Orr, intronisé au Hockey Hall of Fame en 1979, a remporté le trophée Calder en tant que meilleure recrue de la LNH en 1966-67 ; le trophée Norris en tant que meilleur défenseur de la Ligue à huit reprises (ce qui reste un record) en huit saisons, de 1967-68 à 1974-75 ; le Trophée Art Ross en tant que meilleur marqueur de la LNH en 1969-70 et 1974-75, le seul défenseur à l’avoir jamais remporté ; le Trophée Hart en tant que joueur le plus utile de la Ligue en 1969-70, 1970-71 et 1971-72 ; et le Conn Smythe lors des deux saisons de conquête de la Coupe Stanley en tant que joueur le plus utile des séries éliminatoires.
Il a également remporté le prix Lester B. Pearson (aujourd’hui Ted Lindsay) en 1974-75 en tant que joueur le plus utile de la ligue selon le vote des joueurs, et le trophée Lester Patrick en 1979 pour sa contribution au hockey aux États-Unis.
Ajoutez à ces honneurs son titre de joueur le plus utile à la Coupe Canada 1976, ses neuf points ayant mené ce tournoi.

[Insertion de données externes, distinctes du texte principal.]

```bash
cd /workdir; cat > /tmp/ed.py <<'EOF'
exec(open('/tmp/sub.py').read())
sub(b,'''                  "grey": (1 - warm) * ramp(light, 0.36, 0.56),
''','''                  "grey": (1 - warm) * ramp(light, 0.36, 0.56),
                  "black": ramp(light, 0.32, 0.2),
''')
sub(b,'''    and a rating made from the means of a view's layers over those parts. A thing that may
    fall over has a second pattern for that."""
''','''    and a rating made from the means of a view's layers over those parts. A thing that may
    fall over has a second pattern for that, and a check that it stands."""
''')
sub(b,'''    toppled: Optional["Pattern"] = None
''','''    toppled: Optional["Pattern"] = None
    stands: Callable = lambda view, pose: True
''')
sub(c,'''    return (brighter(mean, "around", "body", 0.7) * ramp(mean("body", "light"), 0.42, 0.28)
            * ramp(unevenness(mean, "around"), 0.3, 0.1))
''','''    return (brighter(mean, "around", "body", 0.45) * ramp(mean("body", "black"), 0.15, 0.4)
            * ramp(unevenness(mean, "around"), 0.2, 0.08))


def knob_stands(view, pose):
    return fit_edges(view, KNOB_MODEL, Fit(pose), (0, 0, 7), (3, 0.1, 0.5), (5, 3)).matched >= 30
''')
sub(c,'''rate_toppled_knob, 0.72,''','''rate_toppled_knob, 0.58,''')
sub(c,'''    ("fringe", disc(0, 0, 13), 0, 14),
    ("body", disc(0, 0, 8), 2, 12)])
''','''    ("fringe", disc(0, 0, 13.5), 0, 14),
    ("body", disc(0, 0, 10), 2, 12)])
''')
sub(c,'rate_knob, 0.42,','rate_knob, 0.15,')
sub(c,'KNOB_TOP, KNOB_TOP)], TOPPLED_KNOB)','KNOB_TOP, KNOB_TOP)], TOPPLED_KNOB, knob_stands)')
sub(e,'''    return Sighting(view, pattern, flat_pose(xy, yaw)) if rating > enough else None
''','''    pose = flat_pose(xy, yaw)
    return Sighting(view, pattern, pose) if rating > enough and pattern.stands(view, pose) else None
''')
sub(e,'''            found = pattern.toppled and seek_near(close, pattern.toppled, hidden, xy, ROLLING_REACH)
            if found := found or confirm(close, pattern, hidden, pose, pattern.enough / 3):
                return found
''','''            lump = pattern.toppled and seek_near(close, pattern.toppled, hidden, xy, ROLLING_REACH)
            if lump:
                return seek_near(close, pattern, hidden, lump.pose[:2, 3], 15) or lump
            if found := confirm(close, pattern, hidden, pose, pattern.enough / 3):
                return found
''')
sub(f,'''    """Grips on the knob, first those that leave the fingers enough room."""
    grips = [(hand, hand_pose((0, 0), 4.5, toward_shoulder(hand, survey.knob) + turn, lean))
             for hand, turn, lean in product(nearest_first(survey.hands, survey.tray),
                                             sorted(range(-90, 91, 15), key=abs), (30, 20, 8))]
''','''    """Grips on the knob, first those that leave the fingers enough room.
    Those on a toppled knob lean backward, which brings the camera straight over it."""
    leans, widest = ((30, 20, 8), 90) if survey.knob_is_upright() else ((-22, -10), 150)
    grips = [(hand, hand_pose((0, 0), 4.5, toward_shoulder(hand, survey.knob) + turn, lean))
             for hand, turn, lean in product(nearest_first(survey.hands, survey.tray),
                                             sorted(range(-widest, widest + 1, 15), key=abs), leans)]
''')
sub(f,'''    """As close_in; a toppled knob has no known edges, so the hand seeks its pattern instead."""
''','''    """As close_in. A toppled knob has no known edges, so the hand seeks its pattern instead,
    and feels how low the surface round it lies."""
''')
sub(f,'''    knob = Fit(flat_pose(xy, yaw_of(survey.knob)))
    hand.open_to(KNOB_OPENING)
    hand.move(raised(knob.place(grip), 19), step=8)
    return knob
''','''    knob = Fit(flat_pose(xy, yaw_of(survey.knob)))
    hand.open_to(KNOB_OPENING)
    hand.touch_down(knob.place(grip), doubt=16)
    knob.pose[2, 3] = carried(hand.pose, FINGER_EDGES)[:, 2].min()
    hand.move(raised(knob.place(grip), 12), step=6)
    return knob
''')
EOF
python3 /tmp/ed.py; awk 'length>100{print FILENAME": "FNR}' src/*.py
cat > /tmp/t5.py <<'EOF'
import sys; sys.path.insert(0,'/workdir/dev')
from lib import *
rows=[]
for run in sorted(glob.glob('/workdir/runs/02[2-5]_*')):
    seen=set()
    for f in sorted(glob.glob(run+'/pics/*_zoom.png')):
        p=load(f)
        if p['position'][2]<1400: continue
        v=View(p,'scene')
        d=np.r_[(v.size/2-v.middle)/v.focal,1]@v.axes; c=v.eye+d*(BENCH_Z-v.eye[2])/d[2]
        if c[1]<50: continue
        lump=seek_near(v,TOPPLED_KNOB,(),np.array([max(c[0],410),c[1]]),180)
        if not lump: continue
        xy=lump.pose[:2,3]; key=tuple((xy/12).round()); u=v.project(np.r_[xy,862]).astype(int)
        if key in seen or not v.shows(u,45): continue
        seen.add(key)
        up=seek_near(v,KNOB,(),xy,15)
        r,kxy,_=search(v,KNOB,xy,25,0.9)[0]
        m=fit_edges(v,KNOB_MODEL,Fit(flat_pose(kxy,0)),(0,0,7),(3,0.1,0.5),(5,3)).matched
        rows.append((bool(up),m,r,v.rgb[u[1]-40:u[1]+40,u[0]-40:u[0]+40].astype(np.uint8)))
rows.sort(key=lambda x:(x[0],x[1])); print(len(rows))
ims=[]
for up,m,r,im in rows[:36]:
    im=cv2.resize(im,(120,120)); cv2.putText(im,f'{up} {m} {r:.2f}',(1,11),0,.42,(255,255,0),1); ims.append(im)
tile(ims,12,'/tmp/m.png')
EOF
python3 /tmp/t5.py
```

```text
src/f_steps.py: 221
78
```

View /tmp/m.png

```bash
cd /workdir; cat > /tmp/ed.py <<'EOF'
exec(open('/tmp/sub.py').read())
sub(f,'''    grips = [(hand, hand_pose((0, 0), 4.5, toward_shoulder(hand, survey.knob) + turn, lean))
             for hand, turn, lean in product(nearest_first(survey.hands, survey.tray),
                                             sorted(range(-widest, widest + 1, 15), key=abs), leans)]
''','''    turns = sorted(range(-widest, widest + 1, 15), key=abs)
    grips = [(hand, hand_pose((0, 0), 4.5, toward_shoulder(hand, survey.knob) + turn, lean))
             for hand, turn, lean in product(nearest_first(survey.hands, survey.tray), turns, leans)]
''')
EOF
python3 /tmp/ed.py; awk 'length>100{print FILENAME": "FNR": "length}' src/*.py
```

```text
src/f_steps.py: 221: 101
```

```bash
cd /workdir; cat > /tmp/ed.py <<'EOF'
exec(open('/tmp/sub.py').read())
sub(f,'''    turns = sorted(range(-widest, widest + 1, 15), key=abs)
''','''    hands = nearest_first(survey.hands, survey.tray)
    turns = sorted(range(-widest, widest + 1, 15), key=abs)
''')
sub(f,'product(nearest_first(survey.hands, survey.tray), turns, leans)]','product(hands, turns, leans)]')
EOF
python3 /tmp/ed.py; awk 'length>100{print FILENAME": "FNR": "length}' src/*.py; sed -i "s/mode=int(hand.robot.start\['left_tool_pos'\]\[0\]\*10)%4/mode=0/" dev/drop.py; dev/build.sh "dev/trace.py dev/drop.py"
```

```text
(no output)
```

Et puis il y a eu « The Goal », immédiatement un nom propre à Boston, qu’Orr a marqué 40 secondes après le début de la prolongation du match 4 de la finale de la Coupe Stanley 1970 contre les Blues de Saint-Louis.
Trippé par le défenseur des Blues Noel Picard, Orr s’est envolé devant le gardien de Saint-Louis Glenn Hall un instant après avoir marqué le but vainqueur de la Coupe, les bras tendus, hurlant de joie.
Vidéo : Finale de la Coupe 1970, Gm4 : Orr marque un but aérien en prolongation
Il était figé en plein vol dans ce qui allait devenir l’une des photographies les plus célèbres du hockey, son envol étant immortalisé par une statue à l’extérieur du TD Garden de Boston.
« J’étais déjà sorti de la douche et séché avant que tu n’atteignes la glace », plaisantera Hall à Orr dans les années à venir, le gardien du Hall of Fame ayant dédicacé cette photo plus que toute autre.
Au delà de « The Goal » et des récompenses, creusez un peu plus et les superlatifs continuent de couler pour les performances stupéfiantes d’Orr année après année.
Dans chacune des huit saisons où Orr a remporté le Norris, son évaluation était au moins de plus-30 ; il a été un énorme plus-124 en 1970-71, un record de la NHL qui semble devoir être le sien pour toujours, et a été plus-579 au cours de cette période de huit ans.
Orr a fait cela tout en jouant une marque de hockey robuste qui ne l’a pas rendu étranger au banc des pénalités. En 1969-70, il est devenu le premier joueur de l’histoire de la LNH à dépasser les 100 points tout en se voyant infliger 100 minutes de pénalité, et il le fera trois fois.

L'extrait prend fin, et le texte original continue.